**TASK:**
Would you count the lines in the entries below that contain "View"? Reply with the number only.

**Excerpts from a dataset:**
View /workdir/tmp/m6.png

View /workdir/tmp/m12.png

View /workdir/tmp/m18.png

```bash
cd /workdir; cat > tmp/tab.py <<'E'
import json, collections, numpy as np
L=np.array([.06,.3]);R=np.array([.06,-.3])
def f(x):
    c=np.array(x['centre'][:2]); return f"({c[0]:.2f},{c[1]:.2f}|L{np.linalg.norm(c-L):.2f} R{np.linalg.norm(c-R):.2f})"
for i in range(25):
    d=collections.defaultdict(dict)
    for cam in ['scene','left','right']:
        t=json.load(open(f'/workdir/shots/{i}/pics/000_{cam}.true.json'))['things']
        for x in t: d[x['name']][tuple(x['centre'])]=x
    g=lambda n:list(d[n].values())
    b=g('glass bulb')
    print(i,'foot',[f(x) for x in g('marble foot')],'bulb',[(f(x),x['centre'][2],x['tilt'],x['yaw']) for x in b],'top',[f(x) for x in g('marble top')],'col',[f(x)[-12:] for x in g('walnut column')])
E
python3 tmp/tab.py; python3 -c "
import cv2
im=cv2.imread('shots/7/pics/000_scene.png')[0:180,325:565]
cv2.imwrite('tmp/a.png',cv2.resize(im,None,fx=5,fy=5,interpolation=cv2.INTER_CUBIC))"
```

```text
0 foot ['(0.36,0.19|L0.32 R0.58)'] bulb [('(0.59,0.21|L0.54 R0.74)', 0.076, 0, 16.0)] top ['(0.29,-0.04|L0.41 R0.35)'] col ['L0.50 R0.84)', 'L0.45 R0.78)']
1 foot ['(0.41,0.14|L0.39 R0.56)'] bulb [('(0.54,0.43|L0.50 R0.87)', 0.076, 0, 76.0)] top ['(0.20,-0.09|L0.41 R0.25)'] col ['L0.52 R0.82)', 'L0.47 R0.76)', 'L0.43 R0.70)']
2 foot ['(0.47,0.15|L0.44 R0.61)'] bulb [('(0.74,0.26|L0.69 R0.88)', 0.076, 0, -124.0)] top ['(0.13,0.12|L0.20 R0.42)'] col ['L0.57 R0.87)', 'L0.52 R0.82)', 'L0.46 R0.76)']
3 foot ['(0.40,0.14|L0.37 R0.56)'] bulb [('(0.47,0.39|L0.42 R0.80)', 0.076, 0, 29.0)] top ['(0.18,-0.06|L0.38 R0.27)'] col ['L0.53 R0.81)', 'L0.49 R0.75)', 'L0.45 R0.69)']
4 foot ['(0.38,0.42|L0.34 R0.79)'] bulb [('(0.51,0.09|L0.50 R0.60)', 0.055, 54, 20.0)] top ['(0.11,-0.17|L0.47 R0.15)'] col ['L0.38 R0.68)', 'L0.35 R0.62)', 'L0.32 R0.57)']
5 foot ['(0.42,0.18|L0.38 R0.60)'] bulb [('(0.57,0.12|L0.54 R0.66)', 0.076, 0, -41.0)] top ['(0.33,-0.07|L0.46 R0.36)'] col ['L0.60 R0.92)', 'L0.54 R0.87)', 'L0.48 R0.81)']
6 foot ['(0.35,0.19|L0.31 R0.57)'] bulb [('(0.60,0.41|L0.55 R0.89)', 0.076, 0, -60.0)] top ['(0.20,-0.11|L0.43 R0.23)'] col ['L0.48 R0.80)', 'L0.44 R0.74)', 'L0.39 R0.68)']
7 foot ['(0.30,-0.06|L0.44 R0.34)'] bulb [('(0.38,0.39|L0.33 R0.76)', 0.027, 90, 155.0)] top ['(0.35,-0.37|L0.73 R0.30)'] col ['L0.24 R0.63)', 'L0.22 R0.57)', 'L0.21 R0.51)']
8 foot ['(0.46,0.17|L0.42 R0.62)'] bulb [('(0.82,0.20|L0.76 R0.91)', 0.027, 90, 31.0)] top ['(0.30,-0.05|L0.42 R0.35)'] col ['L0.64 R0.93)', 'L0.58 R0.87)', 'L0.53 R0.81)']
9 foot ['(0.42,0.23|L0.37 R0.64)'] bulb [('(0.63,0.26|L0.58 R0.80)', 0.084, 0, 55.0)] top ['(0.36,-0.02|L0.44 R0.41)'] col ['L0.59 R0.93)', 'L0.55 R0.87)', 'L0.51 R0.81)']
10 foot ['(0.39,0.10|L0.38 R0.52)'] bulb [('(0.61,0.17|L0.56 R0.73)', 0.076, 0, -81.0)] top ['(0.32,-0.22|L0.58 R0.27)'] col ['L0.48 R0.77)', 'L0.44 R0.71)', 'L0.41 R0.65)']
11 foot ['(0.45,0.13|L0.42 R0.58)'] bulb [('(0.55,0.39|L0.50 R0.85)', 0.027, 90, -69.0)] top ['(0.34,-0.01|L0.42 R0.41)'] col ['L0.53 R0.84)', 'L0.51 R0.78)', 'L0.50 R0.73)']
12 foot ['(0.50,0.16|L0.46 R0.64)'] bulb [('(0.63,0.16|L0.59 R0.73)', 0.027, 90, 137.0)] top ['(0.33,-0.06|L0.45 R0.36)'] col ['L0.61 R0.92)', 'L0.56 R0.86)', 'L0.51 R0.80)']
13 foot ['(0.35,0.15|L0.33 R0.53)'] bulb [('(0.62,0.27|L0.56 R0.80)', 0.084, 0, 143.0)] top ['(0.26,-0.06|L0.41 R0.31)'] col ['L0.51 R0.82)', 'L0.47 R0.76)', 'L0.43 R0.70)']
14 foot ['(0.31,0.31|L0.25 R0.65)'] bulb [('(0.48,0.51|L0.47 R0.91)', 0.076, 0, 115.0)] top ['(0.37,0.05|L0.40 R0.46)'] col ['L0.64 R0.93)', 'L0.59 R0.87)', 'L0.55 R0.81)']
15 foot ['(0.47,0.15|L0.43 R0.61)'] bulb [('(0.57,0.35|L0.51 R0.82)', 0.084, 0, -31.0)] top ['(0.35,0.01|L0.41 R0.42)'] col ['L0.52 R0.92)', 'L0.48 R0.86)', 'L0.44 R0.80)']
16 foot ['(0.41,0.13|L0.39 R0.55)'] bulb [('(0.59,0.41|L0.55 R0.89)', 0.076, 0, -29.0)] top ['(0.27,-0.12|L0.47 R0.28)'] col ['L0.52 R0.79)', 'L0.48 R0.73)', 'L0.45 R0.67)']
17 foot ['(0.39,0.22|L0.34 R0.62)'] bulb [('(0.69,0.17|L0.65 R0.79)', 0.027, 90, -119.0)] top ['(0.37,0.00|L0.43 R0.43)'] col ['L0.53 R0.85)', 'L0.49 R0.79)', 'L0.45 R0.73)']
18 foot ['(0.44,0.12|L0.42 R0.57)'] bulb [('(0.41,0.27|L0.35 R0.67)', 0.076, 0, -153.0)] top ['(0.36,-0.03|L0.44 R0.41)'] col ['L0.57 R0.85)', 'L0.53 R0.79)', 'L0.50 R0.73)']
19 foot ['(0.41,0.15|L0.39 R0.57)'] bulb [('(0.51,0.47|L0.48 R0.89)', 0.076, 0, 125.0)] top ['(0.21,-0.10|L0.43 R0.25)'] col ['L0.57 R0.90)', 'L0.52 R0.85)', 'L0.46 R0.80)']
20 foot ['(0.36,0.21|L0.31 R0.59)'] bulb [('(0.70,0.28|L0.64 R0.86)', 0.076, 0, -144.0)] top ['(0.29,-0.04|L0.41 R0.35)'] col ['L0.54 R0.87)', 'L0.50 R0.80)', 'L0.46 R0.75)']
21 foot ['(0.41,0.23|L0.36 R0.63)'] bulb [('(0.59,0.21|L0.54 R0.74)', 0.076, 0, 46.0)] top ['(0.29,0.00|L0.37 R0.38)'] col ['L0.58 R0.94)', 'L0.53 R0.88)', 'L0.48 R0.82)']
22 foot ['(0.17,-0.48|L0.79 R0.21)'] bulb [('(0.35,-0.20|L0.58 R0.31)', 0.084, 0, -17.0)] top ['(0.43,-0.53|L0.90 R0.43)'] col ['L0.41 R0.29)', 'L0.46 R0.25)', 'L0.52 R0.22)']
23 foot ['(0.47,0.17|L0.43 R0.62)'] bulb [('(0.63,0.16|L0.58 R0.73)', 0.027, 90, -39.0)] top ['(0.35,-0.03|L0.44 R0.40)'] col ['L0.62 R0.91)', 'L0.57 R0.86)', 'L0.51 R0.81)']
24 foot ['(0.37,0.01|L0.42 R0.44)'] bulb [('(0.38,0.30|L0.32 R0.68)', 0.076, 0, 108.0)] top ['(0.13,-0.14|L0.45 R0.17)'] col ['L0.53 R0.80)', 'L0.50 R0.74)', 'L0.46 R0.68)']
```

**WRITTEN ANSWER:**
3